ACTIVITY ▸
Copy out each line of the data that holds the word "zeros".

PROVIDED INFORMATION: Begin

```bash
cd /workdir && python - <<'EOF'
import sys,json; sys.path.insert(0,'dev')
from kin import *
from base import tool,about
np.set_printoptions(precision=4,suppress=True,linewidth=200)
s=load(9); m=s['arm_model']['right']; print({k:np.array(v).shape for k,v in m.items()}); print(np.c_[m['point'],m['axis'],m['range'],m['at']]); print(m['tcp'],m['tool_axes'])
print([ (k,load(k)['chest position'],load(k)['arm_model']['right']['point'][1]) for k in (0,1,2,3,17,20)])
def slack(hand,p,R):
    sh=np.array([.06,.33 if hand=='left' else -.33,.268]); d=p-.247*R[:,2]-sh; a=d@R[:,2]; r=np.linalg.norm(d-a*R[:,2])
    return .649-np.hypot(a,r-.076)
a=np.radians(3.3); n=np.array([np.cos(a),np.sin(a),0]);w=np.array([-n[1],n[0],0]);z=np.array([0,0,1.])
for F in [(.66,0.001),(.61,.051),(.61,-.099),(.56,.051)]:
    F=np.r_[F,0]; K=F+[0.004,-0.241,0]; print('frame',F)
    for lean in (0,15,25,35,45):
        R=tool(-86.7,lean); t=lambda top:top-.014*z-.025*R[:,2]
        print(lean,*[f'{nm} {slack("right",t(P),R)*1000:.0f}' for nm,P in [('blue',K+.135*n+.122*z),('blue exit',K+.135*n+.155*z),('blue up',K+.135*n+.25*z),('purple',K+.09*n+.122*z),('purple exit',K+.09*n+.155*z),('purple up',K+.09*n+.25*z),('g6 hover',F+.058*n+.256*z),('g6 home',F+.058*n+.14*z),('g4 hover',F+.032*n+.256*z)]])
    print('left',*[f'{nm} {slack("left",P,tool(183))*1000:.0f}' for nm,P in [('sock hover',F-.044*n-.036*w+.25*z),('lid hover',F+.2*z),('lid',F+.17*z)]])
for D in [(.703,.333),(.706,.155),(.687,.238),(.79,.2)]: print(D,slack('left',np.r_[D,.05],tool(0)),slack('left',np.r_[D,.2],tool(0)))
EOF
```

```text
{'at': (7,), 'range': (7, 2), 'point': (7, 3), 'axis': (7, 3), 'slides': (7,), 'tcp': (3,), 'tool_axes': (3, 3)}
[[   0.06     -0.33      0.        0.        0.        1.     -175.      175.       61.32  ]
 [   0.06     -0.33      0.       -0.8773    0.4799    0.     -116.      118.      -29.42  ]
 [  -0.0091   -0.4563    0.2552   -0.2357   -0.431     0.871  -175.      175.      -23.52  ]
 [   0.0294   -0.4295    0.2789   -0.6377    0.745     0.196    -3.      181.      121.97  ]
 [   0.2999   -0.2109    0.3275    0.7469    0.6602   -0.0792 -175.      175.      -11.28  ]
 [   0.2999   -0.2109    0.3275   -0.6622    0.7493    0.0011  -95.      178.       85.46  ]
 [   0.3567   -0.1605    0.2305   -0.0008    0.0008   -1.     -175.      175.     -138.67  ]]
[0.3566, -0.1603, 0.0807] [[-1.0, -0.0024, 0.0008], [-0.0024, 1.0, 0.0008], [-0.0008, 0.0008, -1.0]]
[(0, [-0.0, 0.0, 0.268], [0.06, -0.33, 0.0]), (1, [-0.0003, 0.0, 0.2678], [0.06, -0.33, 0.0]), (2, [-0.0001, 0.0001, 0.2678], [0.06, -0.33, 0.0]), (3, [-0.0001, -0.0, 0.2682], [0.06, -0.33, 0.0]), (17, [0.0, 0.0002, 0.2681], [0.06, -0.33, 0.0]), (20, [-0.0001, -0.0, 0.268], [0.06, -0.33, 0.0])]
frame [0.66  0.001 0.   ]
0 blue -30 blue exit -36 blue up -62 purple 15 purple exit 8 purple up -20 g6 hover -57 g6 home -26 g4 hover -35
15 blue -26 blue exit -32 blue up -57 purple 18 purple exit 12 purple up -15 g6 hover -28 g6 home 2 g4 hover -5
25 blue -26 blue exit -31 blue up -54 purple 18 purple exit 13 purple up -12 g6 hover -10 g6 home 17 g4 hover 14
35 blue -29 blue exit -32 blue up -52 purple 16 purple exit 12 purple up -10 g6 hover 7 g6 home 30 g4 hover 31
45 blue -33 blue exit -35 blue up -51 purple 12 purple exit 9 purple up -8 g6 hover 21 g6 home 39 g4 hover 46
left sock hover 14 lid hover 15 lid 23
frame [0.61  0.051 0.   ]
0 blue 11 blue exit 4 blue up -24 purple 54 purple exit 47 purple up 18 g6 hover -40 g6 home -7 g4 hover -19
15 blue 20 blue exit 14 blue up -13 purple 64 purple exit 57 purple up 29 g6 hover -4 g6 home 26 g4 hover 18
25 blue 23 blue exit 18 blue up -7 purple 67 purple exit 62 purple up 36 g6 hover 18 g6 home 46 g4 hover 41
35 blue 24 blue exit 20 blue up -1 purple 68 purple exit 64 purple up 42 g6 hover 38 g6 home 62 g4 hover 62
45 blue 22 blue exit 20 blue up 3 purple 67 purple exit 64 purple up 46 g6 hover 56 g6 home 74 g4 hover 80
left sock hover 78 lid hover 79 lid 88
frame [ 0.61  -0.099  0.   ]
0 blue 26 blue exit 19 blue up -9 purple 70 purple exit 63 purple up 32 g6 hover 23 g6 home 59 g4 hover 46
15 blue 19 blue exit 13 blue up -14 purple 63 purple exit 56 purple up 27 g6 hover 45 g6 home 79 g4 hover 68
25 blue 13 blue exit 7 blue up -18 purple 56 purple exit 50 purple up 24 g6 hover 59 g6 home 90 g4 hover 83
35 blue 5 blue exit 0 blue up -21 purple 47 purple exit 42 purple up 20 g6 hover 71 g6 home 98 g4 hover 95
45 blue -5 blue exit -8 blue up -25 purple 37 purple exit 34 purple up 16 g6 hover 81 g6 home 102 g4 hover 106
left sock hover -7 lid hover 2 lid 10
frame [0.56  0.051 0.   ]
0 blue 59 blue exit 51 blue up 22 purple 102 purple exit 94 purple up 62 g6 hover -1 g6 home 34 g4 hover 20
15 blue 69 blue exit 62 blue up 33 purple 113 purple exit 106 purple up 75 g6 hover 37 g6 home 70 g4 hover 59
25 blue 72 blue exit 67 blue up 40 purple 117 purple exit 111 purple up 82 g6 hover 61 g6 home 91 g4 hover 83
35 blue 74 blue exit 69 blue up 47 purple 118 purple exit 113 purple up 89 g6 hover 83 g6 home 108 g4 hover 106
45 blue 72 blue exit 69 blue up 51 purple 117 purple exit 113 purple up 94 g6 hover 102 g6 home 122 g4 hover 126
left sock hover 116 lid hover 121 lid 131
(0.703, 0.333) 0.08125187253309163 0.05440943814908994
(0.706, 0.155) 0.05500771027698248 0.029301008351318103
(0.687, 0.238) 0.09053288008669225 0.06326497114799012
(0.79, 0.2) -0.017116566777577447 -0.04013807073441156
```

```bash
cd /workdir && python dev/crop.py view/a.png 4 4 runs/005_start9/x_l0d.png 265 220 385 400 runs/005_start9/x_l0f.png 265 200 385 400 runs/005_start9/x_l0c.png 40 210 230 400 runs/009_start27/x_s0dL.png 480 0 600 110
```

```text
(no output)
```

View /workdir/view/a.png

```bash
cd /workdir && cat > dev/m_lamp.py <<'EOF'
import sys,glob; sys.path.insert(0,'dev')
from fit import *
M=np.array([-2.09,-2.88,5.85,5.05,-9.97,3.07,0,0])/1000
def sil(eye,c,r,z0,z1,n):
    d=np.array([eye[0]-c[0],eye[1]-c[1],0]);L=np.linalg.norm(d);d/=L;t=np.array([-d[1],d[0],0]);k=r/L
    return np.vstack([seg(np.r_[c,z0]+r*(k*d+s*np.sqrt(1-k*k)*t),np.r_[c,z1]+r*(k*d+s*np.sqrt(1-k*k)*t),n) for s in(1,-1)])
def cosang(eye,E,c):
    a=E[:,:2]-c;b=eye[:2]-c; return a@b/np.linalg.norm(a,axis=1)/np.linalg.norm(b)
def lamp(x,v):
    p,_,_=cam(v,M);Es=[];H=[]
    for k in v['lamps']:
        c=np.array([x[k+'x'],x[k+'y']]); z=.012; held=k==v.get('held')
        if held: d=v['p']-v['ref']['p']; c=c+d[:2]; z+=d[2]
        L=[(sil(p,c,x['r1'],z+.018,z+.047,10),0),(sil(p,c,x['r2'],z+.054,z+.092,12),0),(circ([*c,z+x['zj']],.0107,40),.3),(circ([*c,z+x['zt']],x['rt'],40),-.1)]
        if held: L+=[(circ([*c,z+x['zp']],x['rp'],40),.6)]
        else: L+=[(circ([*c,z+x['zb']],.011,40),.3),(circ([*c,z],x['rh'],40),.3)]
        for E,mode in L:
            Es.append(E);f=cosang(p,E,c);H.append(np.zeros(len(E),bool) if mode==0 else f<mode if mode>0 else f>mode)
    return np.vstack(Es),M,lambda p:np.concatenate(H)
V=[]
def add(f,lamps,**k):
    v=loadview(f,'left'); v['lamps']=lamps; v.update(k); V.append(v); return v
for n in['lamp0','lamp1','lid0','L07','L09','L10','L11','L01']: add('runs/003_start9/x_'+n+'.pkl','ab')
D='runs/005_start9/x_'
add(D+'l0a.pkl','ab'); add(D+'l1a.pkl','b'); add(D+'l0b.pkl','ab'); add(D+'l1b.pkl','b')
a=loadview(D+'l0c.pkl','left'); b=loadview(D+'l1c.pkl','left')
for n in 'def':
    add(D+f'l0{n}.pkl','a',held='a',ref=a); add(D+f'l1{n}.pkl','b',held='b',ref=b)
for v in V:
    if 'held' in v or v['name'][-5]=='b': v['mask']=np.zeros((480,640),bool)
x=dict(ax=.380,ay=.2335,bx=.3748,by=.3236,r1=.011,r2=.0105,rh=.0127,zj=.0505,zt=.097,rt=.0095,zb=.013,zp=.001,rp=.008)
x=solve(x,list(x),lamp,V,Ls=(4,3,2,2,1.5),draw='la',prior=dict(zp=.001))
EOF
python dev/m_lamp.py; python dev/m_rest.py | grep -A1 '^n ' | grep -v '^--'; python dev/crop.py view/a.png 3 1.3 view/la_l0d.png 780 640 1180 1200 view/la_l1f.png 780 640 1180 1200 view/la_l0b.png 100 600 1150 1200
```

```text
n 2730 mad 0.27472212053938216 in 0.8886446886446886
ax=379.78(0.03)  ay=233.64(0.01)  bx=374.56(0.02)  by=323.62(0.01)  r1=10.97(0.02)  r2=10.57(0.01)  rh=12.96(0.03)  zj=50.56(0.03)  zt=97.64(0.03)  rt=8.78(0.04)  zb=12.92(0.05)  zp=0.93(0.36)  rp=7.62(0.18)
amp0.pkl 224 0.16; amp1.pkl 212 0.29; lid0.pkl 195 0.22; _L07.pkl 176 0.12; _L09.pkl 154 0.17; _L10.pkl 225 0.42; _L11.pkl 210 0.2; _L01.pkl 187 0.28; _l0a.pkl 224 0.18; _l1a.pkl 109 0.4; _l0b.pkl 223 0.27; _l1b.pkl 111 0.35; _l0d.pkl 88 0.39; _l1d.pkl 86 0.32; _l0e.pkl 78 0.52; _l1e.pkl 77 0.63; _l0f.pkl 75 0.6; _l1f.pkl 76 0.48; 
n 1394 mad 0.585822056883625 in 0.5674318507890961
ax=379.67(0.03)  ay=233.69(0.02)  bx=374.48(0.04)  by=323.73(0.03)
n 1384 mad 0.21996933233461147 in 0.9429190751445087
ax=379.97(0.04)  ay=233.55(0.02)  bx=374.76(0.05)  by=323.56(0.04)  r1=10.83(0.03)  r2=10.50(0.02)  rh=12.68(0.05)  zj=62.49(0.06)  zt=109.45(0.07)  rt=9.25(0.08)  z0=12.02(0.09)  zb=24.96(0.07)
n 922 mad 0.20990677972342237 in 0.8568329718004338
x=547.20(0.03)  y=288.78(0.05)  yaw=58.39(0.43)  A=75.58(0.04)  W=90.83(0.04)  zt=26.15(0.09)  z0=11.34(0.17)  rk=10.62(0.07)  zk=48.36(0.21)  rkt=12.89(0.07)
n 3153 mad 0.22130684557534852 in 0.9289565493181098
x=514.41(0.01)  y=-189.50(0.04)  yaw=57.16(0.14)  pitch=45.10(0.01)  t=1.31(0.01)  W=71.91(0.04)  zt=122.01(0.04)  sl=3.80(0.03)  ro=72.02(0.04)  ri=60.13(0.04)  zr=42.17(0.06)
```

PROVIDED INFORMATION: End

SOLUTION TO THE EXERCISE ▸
            Es.append(E);f=cosang(p,E,c);H.append(np.zeros(len(E),bool) if mode==0 else f<mode if mode>0 else f>mode)
    if 'held' in v or v['name'][-5]=='b': v['mask']=np.zeros((480,640),bool)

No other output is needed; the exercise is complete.